Kann man schlimmer verlieren als Christoph Keese?

Das Leistungsschutzrecht kennt (fast) nur Verlierer: Die Verlage haben sich lächerlich gemacht, die Regierung hat sich von Lobbyisten an der Nase herum führen lassen, andere Parteien sahen dabei auch nicht gut aus und Netzaktivisten haben ihre Zeit verschwendet. Es wurde ein Gesetz verabschiedet, das erst niemand brauchte und das kurz nach der Einführung von denen desavouiert wird, die jahrelang dafür gekämpft haben. Allen voran der Lobbyist Christoph Keese, der nun wie der allergrößte Idiot da steht. Schlimmer verlieren kann man eigentlich gar nicht. Oder doch?

Aber von vorn. Hier eine kurze Zusammenfassung für die, die nichts vom sogenannten Leistungsschutzrecht (LSR) mitbekommen haben: Die schwarzgelbe Regierung hat auf Drängen einiger Nachrichtenverlage ein Gesetz verabschiedet, mit dem bereits kleinste Textausschnitte und Überschriften als Leistung geschützt werden und von allen, die solche Snippets verwenden lizensiert und vergütet werden müssen.

Diese Regelung zielt ganz klar auf Aggegratoren wie Google News oder Rivva, die solche Anrisse in einer Übersicht präsentieren, von denen es dann zu den Langversionen weiter geht. Google verdiene sehr viel Geld mit der Leistung von anderen, wurde argumentiert, und davon hätten die Verleger gerne einen Teil. Google nahm dies zum Anlass, die größte politische Kampagne in Deutschland zu fahren, inklusive Werbung auf Kopfstützen von Taxis mit der Message: “Taxifahrer müssen ja auch nicht zahlen, wenn sie Kunden zum Restaurant bringen”.

Christoph Keese, Konzerngeschäftsführer “Public Affairs” bei Springer war dabei der lauteste Kämpfer pro Leistungsschutzrecht, stritt sich öffentlich mit Kollegen wie Kai Biermann und Stefan Niggemeier, überredete Feuilleton-Journalisten, die keine Ahnung haben, lange Sermone über den Niedergang des Qualitätsjournalismus zu schreiben und war sich für keine Panel-Diskussion zu schade. Dass sich ausgerechnet ein Springer-Mann für “Qualitätsjournalismus” einsetzt, wirkte zu dem Zeitpunkt schon merkwürdig. Besonders perfide auch: Es geht nur um Verlage, Urheber und Autoren sind bei diesem Gesetz überhaupt nicht Thema.
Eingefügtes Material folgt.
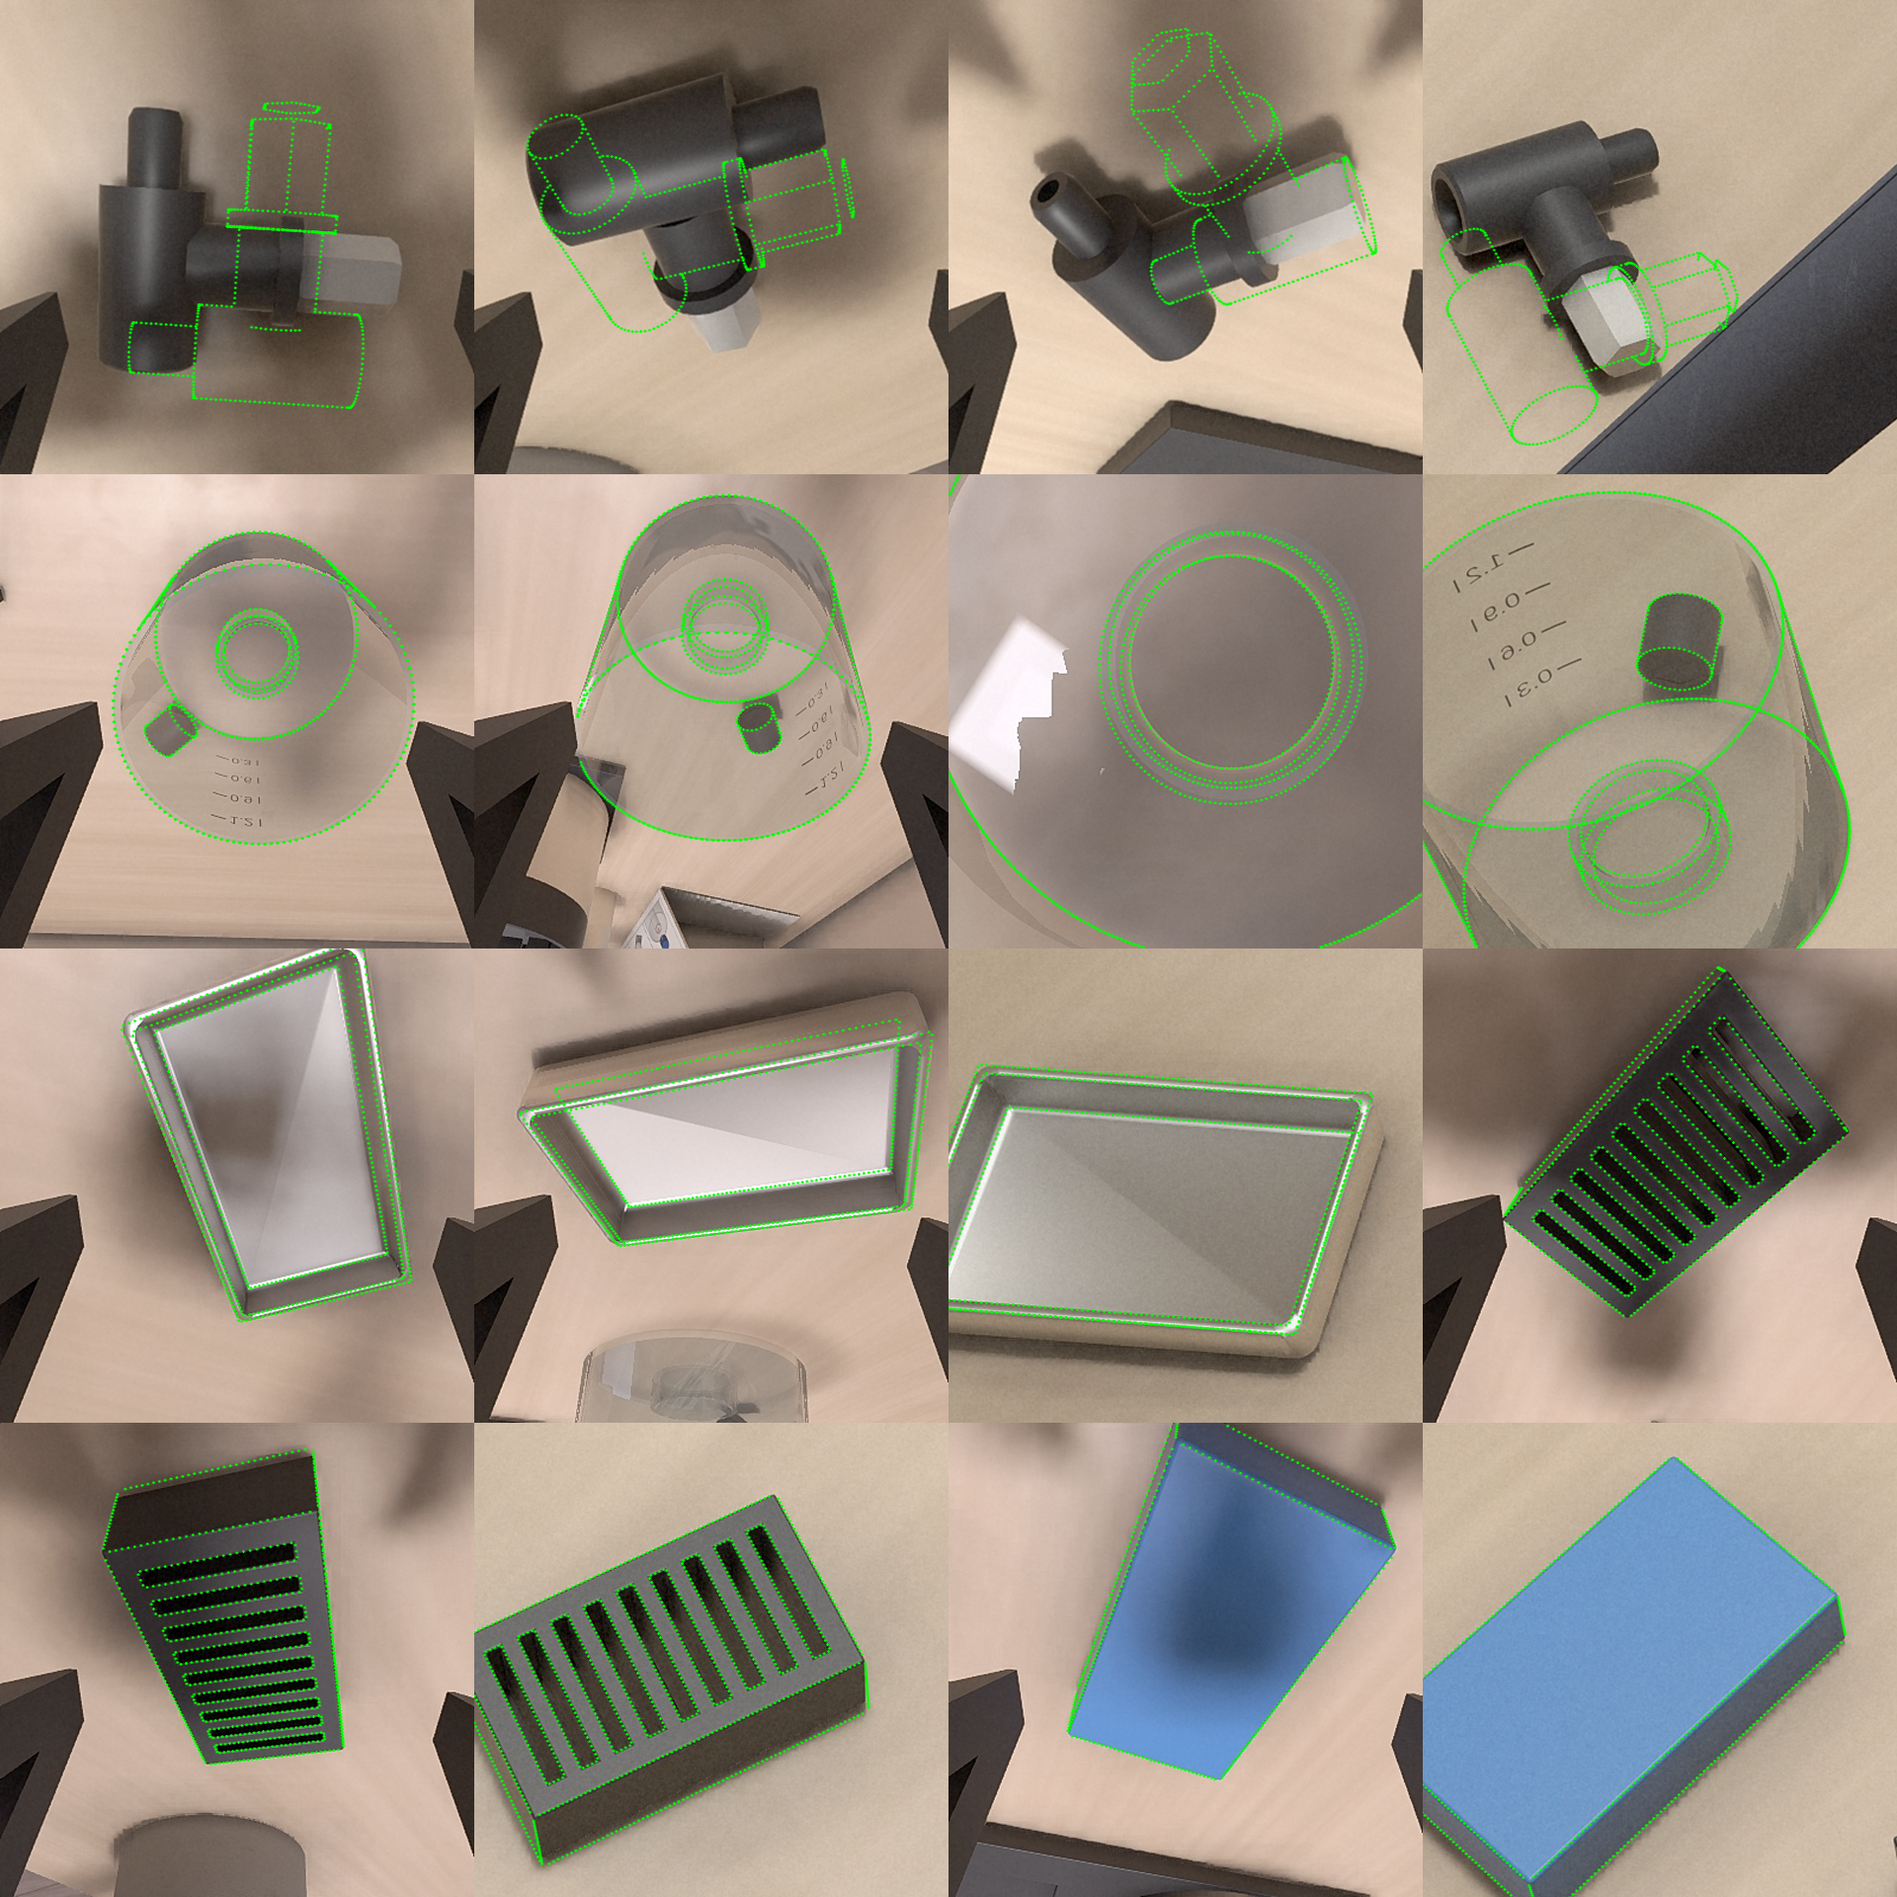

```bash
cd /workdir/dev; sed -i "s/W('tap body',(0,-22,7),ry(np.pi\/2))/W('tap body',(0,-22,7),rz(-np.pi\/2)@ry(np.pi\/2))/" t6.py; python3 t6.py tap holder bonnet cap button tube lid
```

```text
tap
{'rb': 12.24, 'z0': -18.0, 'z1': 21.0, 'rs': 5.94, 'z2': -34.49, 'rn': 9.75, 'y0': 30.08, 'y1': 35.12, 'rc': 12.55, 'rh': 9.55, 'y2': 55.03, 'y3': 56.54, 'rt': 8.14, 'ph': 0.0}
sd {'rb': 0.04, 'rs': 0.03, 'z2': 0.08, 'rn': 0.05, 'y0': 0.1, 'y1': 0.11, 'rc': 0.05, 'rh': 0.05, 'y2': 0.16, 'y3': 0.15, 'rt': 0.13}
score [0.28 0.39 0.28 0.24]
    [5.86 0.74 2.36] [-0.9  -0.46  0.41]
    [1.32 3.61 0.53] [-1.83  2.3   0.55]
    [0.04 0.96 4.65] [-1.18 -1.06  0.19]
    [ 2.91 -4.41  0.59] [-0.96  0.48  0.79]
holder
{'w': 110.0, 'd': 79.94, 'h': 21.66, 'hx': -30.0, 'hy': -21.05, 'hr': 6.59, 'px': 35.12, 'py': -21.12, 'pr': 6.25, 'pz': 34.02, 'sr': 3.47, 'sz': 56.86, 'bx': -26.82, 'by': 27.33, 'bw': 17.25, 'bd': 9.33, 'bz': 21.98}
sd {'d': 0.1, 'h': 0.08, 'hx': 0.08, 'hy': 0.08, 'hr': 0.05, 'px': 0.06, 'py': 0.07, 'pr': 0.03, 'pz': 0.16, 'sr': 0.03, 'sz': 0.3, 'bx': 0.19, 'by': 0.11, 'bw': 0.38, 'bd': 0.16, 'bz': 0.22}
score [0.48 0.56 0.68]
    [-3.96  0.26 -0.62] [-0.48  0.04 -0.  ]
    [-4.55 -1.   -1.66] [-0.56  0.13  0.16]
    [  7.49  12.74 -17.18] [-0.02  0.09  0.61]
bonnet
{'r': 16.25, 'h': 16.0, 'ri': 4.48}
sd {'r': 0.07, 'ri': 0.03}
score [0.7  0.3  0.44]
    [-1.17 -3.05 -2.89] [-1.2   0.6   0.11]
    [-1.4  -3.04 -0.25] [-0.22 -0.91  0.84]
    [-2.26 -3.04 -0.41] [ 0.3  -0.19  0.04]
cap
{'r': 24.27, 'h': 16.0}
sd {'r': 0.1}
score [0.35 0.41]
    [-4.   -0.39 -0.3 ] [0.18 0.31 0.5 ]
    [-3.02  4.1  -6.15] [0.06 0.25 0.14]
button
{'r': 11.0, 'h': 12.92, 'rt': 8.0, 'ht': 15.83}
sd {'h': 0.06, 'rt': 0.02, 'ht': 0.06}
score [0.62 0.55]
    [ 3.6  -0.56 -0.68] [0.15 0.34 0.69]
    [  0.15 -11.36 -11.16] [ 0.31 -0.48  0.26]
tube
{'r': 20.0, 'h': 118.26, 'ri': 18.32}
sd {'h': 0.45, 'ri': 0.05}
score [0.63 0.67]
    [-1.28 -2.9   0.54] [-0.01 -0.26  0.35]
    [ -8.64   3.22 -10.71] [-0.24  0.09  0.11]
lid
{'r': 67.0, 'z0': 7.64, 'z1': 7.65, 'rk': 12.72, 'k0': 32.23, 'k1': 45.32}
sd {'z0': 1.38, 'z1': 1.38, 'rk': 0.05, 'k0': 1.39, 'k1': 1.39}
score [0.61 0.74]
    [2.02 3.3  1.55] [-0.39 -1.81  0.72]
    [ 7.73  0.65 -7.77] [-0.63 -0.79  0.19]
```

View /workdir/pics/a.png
Aber weiter mit der Geschichte. Schließlich wurde das LSR mit unklarer Formulierung verabschiedet, die SPD sperrte sich im Bundesrat auch nicht dagegen und alle fachkundigen Menschen schlugen die Hände über dem Kopf zusammen. Außer Google. Die schmissen einfach alle Quellen aus Google News und fordern nun einen expliziten Opt-In. Mit dem Effekt, dass anschließend fast alle Verlage servil bei Google an der Tür kratzten, weil sie auf den Traffic des Suchgiganten nicht verzichten wollen. Und am Ende auch: alle Springer-Titel.

Ja, was denn nun??!!, fragt sich der Beobachter. Wie kann man jahrelang für eine Regel streiten und diese dann, wenn man es geschafft hat, direkt ad absurdum führen? Ist das so wie das Spielzeug, das Kinder direkt kaputt machen, wenn sie es bekommen, nach monatelangem Quengeln? Und was heißt das für Christoph Keese? Das ist doch ein Tritt in den Arsch, ein dickes “Fuck You” seiner Kollegen, oder? So richtig nervig ist das aber für Aggregatoren wie erwähntes Rivva, an die sich keiner ranwanzt, weil sie nicht die Größe von Google haben, sondern jetzt mit der unklaren Rechtslage leben müssen und daher die Snippets abschalten.

Und was macht Christoph Keese? Richtig. Er macht selbst einen Aggregator. Noch einmal: Wie absurd ist das denn?!

Google kann sich nun lächelnd zurück lehnen und sich noch stärker fühlen als je zuvor. Wieso konnten die Verleger nicht einen Deal aushandeln wie in Frankreich? Wie kann man das nicht schaffen? Die eigentlichen Verlierer, neben der Politik, die sich hat vorführen lassen, sind die Kleinen, so wie Rivva. Das ist schade und das alles bestätigt leider die vorherige Einschätzung: “Es stärkt Starke und schwächt Schwache.” Und diese Niederlage ist noch schlimmer als die von Christoph Keese.